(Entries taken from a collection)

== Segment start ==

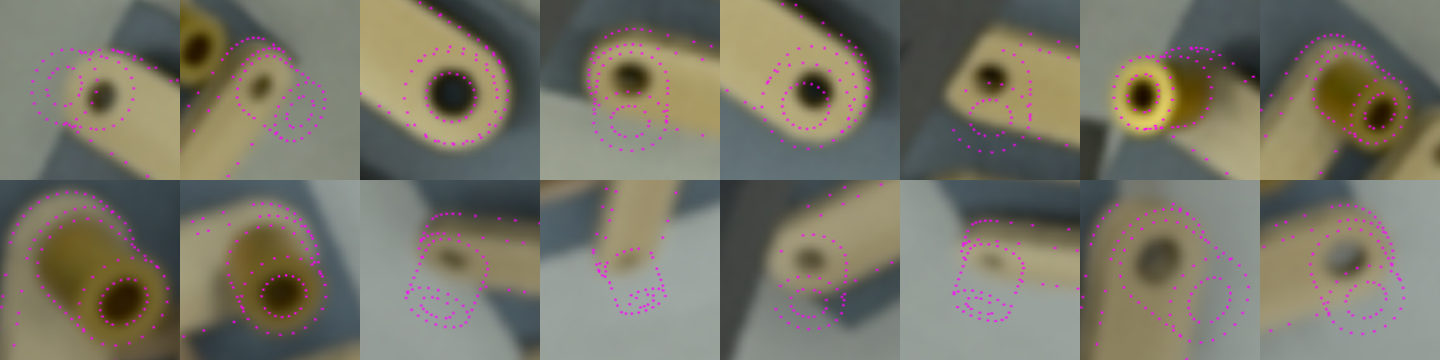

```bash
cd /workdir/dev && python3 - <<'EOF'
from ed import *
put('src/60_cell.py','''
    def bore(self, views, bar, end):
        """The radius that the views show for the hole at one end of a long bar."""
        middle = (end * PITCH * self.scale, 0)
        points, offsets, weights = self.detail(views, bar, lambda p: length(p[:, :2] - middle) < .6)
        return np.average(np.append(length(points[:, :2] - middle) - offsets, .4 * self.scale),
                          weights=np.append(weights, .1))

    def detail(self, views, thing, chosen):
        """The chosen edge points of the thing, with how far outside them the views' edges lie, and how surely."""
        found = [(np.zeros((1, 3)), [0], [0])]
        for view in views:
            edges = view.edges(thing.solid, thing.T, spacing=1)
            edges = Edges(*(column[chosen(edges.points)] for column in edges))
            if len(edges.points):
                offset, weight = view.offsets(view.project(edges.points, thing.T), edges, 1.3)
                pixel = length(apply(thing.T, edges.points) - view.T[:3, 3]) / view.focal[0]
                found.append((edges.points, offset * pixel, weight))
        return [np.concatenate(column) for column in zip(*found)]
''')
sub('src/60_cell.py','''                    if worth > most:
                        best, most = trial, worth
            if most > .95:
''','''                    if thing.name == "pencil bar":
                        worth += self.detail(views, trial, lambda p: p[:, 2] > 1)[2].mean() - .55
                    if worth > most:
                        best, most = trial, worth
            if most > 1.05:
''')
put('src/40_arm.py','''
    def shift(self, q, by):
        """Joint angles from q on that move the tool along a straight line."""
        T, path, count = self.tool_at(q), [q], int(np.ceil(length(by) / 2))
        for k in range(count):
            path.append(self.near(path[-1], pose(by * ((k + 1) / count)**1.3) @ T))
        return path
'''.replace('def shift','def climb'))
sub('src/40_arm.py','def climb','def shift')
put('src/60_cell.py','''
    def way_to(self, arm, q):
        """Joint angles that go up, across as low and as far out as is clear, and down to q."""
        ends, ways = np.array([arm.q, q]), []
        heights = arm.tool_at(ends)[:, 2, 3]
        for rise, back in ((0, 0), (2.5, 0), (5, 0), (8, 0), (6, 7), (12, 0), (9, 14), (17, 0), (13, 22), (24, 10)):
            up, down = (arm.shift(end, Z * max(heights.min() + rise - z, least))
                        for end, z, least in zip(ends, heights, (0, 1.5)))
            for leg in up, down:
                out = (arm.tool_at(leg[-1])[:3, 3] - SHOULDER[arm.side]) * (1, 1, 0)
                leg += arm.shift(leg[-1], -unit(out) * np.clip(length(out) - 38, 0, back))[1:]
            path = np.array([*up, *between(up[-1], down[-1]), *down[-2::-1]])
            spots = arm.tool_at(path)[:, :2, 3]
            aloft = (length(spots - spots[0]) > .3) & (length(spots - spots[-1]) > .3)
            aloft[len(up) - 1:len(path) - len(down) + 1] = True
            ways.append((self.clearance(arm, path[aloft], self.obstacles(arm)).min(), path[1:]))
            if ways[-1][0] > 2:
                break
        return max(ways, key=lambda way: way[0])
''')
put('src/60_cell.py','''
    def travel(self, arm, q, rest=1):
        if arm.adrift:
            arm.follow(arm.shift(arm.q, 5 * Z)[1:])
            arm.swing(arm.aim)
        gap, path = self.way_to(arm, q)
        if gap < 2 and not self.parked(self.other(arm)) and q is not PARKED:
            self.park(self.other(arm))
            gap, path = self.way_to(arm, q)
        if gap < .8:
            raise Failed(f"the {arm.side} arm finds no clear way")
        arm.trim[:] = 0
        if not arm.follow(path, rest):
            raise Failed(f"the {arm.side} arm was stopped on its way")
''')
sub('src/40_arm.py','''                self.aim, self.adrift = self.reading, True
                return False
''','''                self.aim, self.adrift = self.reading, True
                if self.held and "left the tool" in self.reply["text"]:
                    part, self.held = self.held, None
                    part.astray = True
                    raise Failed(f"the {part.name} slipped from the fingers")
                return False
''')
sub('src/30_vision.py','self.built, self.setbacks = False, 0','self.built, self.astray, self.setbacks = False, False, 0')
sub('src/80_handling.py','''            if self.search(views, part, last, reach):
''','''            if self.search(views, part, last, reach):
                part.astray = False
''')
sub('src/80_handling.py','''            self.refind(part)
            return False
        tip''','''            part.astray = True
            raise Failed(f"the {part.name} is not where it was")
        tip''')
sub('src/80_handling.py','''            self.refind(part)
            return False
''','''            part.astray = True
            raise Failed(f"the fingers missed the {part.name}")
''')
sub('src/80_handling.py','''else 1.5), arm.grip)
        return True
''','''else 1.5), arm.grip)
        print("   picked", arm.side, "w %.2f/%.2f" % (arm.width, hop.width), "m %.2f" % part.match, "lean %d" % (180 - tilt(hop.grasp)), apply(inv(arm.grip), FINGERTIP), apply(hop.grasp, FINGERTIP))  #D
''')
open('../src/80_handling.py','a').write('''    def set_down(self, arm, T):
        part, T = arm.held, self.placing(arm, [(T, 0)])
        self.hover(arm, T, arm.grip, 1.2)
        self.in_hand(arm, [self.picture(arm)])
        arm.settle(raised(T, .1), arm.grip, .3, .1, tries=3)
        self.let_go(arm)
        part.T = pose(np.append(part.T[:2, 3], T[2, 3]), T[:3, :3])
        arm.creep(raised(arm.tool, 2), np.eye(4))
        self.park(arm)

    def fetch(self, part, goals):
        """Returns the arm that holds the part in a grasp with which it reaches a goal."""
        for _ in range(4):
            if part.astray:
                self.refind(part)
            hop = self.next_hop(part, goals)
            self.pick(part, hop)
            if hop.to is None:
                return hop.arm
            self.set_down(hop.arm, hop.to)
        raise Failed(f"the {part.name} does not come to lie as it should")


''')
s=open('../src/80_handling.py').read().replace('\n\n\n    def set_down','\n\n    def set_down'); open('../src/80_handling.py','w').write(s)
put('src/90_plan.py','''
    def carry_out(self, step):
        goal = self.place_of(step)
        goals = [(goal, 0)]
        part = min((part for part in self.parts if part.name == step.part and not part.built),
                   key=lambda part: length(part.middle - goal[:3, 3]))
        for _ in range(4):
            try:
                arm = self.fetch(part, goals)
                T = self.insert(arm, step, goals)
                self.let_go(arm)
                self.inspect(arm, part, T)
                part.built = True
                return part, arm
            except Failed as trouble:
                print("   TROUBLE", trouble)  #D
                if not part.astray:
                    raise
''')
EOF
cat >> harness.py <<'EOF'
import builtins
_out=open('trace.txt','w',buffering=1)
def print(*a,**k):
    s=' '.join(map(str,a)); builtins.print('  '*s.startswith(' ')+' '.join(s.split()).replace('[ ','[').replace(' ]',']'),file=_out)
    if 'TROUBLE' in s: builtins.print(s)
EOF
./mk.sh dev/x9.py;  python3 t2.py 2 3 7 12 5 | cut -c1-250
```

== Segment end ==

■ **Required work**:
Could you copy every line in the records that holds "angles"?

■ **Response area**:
        """Joint angles from q on that move the tool along a straight line."""
        """Joint angles that go up, across as low and as far out as is clear, and down to q."""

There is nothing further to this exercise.